Driving an electric pallet truck, I passed the radio, perched on a bottom stair, that was playing what sounded like a slice of 60’s psychedelia, which I love.

After first catching my ear, it seemed that, as I made many circuits around the warehouse throughout the next few days, whenever I passed the radio that same song would be coming from it (coincidence again?). This regular amount of airplay demonstrated that whatever it was, it must be new music, and eventually I stopped my truck and hung around long enough to get the name of the track:

Tattva, by a new group named Kula Shaker.

I went straight out and bought their debut album ‘K’ which featured that song, and have been a fan ever since.

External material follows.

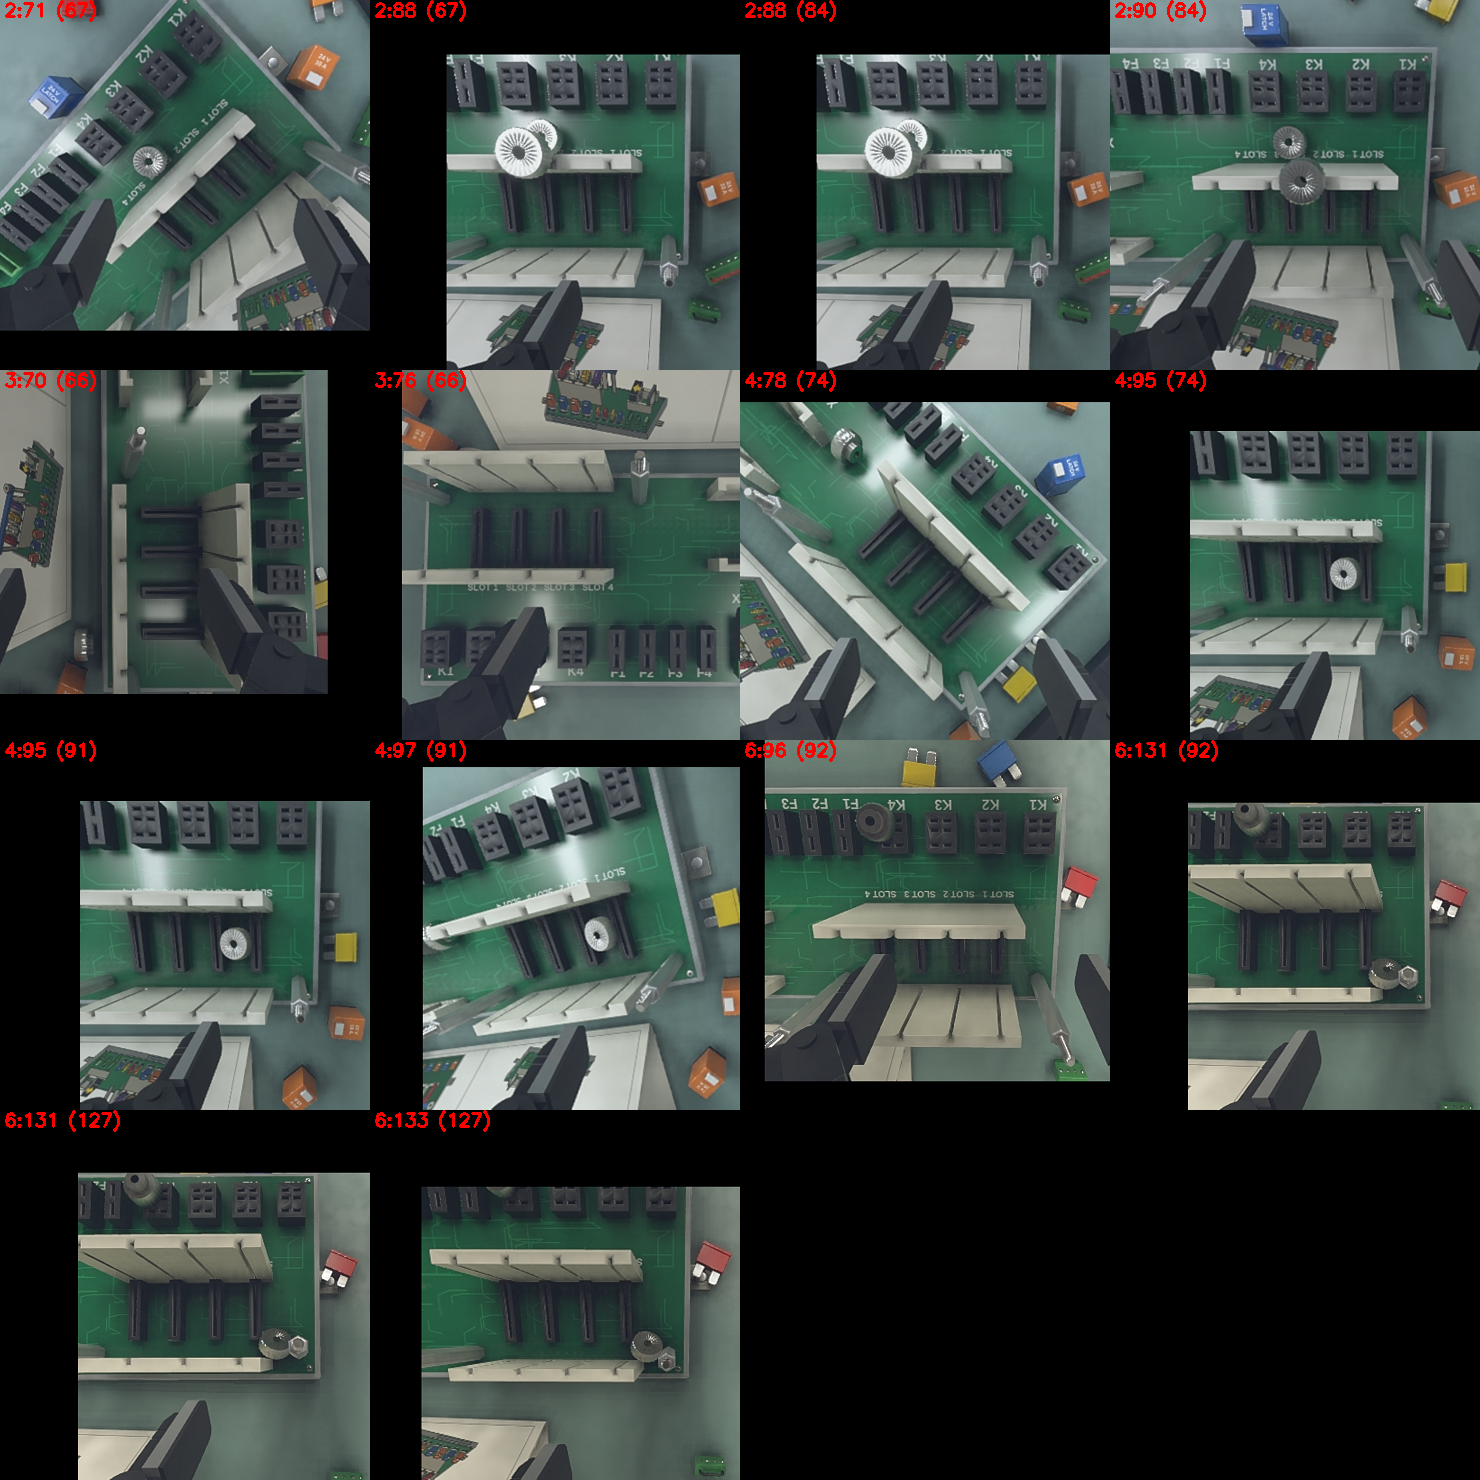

Now, fast-forward back to today.

Kula Shaker’s last album had come out in 2016 (K 2.0) but they had been posting/tweeting/crowing for a few weeks about some new music and a tour that was imminent.

Then we got a countdown promising . . . something.

First there was a cryptic smiley drum thing.

Then the countdown became more specific.

And then D-Day, a video was posted showcasing the first music from this pending new album. The title of the song?

What’s the odds? I’ve stopped asking that question.

Glastonbury/Avalon/The Once And Future King

Don’t be surprised if the group play Glastonbury this year. This thing is going to run and run.

I will follow their lights/And I will follow their star.